И в спину мне ударила боевая схема Третьей магии. «Небесный огонь».
Убивать меня не собирались — это я понял сразу. Времени на раздумья, впрочем, не оставляли тоже. Я едва успел выбросить наперерез «огню» «облачный щит» и махнуть через забор в ближайший сад. Позади полыхнуло и громыхнуло. Несусветная глупость была, конечно, останавливать «небесный огонь» «щитом», его следовало дополнять «землей». Меня извиняло то, что я все-таки не боевой маг.
Кудрявая девочка-подросток, только что смотревшая на меня расширенными от ужаса глазами, вдруг молча, как бешеный волчонок, взвилась в воздух. С узорного балкончика на меня рухнул «глас Бездны», судя по его радиусу, девочку накрывало тоже; мне следовало подставить ее вместо себя и перекатиться к стене, но душевных сил на такое я не имел. Чувствуя себя дураком, я поймал маленькую тень, перехватил один убийственный удар ногой в печень, другой — по колену, вывернул ей руку и прижал к земле, закрывая собой. На отражение «гласа» осталась доля секунды, и получилась у меня только жалкая, школьная «горная тишина».

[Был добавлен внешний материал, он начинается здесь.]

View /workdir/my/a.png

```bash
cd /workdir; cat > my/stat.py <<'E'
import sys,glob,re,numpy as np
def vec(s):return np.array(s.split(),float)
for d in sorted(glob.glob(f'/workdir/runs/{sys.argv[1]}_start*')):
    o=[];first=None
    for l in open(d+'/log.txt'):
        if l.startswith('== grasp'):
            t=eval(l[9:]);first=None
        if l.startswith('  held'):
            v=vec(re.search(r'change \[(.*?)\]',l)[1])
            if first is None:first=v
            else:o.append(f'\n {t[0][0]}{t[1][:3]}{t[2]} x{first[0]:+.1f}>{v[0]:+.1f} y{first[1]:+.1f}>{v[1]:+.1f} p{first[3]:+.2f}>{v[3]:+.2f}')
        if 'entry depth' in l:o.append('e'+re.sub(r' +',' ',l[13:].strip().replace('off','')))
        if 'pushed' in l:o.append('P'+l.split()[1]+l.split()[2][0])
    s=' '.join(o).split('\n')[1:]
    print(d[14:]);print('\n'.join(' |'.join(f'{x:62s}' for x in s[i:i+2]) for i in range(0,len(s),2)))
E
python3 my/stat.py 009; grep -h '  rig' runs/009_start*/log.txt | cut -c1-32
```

Сил, впрочем, я вложил в «тишину» преизрядно, и в результате даже ухитрился не оглохнуть — только перед глазами поплыло. Обещая собственноручно удавить того, кто придумал использовать детей, я поймал между ладоней длинный нож, брошенный в меня парнишкой, и отправил в фальшивую «мать», которая как раз дочерчивала пламенеющую схему «белого пика».
Они не давали мне времени собраться, бесовы отродья. Если б я располагал хоть минутой, я придумал бы что-нибудь из арсенала Четвертой магии и послушал, как бы они запели. Но они знали, что мне нельзя давать времени на Четвертую.
А я знал, от кого они это знали.
Чудесно, просто чудесно.
Плюнув на достоинство, я вычертил «безумный свет» и снял с лица «равноденствие». Это должно было произвести некоторое впечатление. Бросил наугад и откатился на влажную землю под розовыми кустами. Сверху посыпалась роса и лепестки. Будь оно все неладно! Я думал, что написал слишком много знаков, а теперь меня брала злость оттого, что я не предусмотрел что-нибудь вроде «трех острий» или «акульего плавника». Так, «млечный лебедь» разбирается на три части, из них одна боевая и две вспомогательные…
«Равноденствие» сработало.
Шандарахнуло знатно.
Я выдохнул.
Всадил кулак в подреберье кудрявой упрямицы, успокаивая вздыбившуюся совесть тем, что девчушка — из шестого сословия и ей не привыкать.
Снял «мощь», дописал «небесный огонь» и, во внезапном озарении, добавил две начальные схемы Второй магии — «вдохновение» и «ненависть». Получившийся коктейль мог разом свалить роту солдат, но на сей раз бухнуло убогонько и как-то смущенно. Даже не бухнуло, откровенно говоря, а пукнуло. Я устыдился и удивился, а потом различил сквозь частокол колючих стеблей «профессора медицины» и понял, почему мне пришла на ум именно медицина. Господин-тень специализировался на Второй магии.